Does anybody else have Hypermobility Syndrome/Ehlers Danlos Syndrome?

I've had this syndrome since 2001, and I feel as though this is heavily related to my Parkinson's symptoms. My right side is where my joints are much looser, especially my shoulder, hip and ankle joints. And this is the side, and the joints where I feel my tremors.

I would like to know if there's a connection.

Does anybody else have PD symptoms and Hypermobility Syndrome/EDS? Do you think they're related? Where is the cause and effect??

3 Replies

  • Yes. I do. EDS Type 3 with type 4 features. I take it you mean you got diagnosed? in 2001? Because it affects all siblings, to varying degrees. My brother has Marfan's, as do most of my nieces and nephews and both my sons.

    I think it really aggravates PD because EDS means you're already wobbly! Can I asked who diagnosed your Ehlers Danlos? Such a small world of us, though Dr.
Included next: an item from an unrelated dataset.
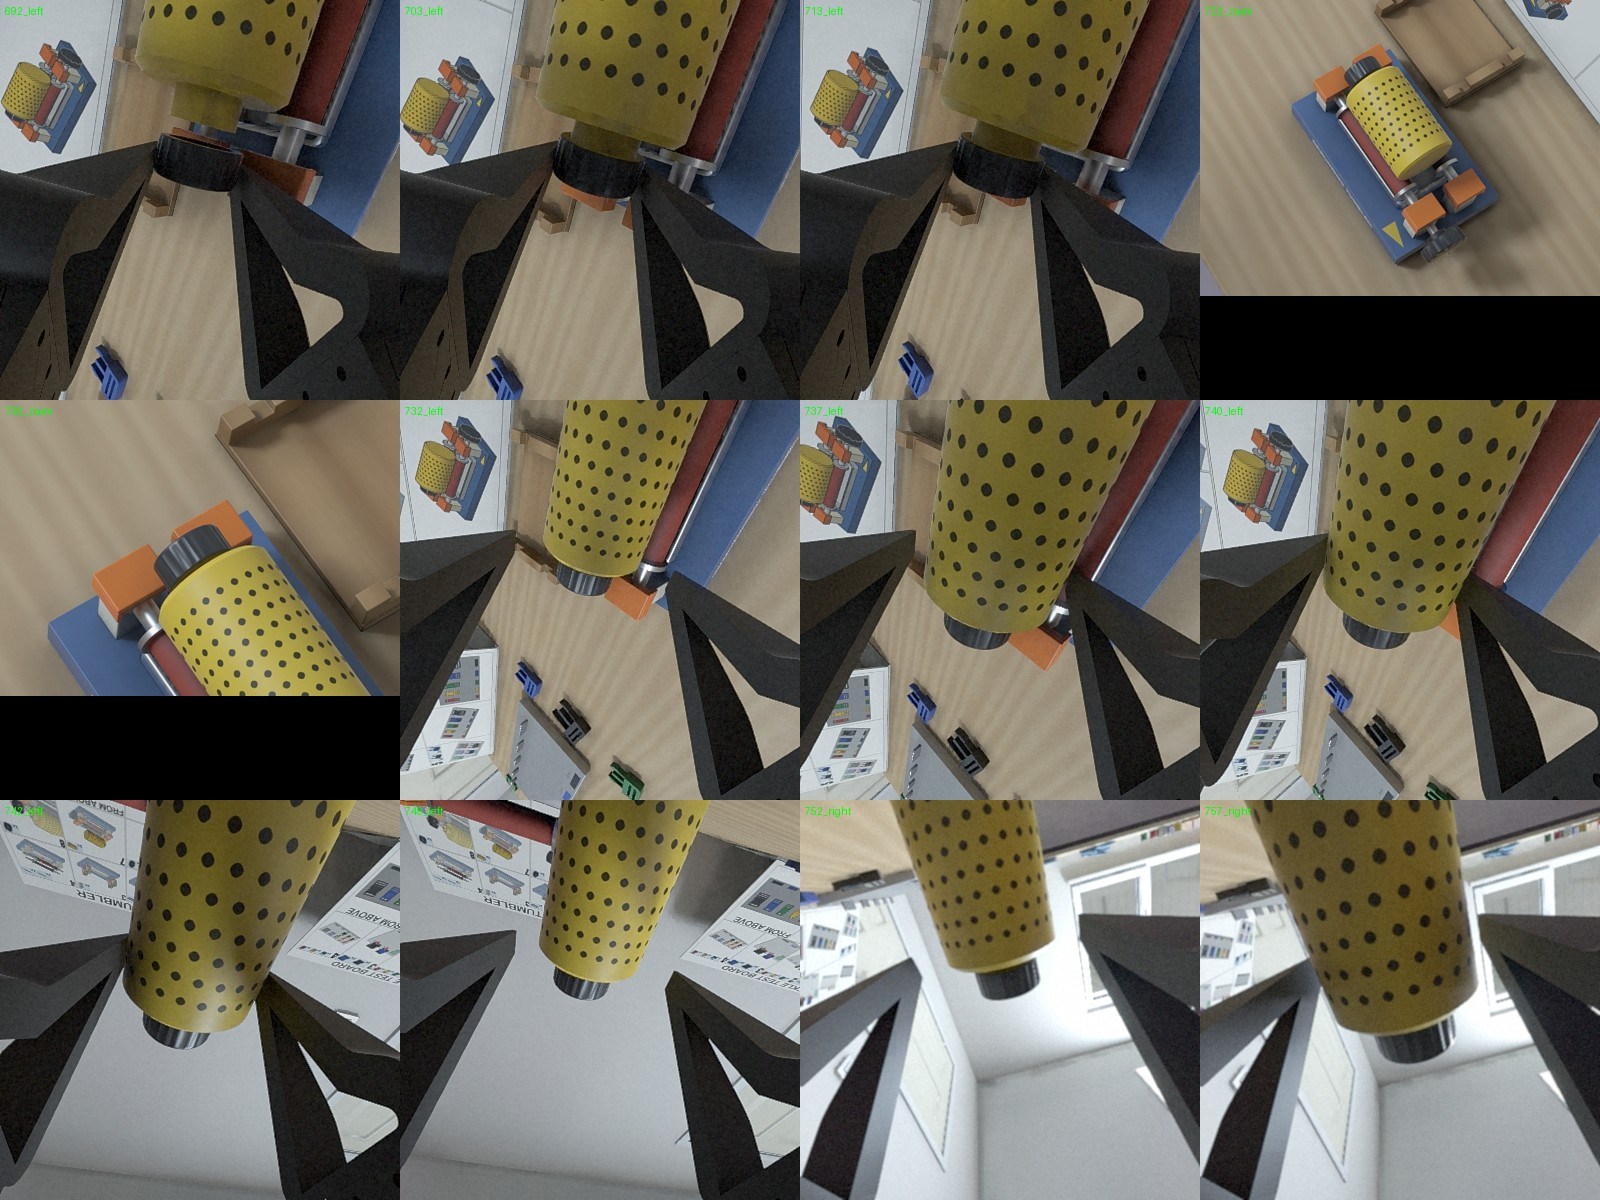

Graeham in London (I'm in the US) says it affects about 25%of people. Look up Elephant Project on yahoo groups / UK. Great support group.

  • Oh, and yes my bad side for PD is my bad EDS side just like yours! I've got no one to really ask about it though.

  • Thanks Pauline. It's great to hear from you as I don't really have anyone to ask about this either.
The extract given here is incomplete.